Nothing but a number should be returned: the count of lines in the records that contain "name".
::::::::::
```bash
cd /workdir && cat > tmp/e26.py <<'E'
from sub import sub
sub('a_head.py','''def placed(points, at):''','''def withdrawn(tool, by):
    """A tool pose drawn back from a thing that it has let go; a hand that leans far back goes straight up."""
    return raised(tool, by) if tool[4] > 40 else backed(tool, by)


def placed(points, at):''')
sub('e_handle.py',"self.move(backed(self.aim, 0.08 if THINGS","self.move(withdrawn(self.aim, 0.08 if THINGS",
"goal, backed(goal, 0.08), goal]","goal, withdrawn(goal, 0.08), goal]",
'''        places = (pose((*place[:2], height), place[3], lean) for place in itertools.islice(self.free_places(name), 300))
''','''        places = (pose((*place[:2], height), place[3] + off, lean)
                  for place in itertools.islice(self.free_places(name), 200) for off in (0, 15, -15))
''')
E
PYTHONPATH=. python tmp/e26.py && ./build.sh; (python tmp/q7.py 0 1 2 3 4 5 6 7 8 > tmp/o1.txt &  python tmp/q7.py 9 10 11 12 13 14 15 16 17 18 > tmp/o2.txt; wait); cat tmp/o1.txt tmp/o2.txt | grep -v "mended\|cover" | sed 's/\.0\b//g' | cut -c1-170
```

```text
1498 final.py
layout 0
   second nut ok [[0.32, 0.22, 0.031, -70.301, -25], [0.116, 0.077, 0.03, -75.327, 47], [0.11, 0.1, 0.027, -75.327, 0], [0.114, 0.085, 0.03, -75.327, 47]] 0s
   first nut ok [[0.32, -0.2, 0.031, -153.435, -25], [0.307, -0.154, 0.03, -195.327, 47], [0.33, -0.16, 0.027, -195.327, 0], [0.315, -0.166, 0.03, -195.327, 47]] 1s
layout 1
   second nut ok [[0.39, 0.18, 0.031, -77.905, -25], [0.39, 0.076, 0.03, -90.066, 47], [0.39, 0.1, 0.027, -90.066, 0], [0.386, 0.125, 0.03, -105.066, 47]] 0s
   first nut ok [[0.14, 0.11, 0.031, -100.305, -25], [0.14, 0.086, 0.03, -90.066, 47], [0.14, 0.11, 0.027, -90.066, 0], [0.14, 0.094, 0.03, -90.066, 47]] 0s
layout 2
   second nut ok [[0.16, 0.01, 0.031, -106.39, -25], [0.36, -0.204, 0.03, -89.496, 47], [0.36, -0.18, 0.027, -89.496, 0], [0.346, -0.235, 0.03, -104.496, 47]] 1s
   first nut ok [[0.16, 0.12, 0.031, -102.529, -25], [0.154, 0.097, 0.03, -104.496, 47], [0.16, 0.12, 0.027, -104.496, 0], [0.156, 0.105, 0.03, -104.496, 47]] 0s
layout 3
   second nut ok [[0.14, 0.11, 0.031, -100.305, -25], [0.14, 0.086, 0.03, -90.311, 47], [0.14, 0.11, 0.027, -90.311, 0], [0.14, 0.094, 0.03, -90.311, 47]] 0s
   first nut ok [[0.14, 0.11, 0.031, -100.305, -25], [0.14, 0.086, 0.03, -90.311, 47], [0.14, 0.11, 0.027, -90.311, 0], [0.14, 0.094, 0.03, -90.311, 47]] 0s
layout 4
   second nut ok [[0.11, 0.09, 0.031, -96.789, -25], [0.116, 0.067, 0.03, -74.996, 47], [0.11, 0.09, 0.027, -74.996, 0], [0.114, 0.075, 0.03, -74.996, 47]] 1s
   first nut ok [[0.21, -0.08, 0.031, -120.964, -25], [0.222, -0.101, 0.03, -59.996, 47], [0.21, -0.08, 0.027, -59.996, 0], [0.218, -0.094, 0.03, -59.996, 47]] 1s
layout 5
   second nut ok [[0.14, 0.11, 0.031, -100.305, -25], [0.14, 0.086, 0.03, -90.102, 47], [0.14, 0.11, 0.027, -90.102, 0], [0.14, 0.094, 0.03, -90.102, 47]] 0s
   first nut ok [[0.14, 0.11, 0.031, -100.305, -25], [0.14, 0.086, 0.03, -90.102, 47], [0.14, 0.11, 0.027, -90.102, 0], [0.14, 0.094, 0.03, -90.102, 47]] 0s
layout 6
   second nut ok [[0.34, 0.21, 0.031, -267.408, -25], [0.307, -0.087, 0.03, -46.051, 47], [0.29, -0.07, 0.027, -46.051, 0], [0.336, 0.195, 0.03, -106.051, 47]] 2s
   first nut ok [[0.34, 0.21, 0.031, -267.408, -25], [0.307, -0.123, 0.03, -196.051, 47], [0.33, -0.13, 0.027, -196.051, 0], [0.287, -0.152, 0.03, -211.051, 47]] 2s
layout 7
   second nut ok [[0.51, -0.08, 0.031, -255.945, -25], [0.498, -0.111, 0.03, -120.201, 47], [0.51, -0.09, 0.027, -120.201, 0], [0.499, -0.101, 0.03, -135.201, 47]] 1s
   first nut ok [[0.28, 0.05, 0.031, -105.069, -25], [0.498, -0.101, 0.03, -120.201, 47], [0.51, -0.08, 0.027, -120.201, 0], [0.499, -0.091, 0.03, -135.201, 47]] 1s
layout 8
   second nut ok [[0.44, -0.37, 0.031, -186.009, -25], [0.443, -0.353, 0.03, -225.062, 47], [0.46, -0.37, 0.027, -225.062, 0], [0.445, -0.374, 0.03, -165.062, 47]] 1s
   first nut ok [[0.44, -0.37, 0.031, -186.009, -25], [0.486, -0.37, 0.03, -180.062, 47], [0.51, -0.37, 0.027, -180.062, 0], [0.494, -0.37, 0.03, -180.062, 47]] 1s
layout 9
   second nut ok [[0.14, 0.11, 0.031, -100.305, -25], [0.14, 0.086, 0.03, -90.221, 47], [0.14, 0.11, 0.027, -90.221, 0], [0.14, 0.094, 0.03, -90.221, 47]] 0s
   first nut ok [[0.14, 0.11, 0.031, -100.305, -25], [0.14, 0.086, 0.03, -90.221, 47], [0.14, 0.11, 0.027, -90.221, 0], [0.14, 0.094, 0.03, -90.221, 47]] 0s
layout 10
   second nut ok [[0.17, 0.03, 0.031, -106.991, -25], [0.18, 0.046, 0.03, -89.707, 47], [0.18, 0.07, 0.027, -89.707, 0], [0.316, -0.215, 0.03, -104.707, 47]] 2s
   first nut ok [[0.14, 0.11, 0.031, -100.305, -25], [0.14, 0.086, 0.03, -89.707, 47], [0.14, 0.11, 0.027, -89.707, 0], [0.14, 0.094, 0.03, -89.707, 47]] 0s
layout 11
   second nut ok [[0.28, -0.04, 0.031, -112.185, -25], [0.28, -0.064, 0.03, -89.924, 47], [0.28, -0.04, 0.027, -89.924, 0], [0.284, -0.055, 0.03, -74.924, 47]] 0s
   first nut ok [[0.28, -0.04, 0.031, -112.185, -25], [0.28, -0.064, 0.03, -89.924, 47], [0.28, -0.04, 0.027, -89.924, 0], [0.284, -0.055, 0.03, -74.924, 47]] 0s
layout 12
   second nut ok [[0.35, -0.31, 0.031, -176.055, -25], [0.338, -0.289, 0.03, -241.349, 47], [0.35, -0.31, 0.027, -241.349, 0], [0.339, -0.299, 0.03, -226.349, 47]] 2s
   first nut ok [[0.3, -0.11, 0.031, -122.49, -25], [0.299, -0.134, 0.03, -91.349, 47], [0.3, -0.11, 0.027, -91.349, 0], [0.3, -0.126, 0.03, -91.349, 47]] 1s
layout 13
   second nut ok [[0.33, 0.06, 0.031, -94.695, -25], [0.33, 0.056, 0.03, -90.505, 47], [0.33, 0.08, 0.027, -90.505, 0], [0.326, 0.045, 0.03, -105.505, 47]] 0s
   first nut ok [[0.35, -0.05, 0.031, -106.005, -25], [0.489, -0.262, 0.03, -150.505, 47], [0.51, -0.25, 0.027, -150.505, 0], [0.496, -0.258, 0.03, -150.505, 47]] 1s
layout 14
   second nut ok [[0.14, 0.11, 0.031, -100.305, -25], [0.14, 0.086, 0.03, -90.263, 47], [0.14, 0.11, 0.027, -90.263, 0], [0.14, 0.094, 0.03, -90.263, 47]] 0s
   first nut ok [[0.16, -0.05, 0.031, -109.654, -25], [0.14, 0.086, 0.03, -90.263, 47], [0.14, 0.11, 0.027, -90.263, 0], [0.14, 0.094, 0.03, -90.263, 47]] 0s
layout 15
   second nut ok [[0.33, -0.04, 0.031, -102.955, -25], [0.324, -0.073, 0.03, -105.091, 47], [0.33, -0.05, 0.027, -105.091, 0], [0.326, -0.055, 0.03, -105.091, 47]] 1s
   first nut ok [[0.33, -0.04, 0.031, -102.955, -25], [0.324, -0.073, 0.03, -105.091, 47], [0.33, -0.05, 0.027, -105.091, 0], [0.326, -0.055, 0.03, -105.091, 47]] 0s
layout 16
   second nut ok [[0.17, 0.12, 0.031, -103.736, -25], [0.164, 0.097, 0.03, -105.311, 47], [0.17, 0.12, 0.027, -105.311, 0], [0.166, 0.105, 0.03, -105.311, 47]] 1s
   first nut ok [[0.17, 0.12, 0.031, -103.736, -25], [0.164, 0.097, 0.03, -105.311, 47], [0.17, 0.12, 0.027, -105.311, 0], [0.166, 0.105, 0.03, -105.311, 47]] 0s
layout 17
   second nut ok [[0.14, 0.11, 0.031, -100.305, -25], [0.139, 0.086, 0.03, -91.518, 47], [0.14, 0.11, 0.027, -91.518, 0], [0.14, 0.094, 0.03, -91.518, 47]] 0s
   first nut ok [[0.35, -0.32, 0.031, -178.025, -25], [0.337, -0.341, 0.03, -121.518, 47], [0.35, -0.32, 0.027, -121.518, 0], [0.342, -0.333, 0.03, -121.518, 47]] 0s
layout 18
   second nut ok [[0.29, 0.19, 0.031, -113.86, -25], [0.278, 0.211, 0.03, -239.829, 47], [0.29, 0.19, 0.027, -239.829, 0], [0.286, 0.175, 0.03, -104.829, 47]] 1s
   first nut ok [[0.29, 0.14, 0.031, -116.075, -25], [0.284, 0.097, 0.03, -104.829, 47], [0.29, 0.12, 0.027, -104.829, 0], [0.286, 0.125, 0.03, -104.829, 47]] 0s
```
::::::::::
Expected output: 2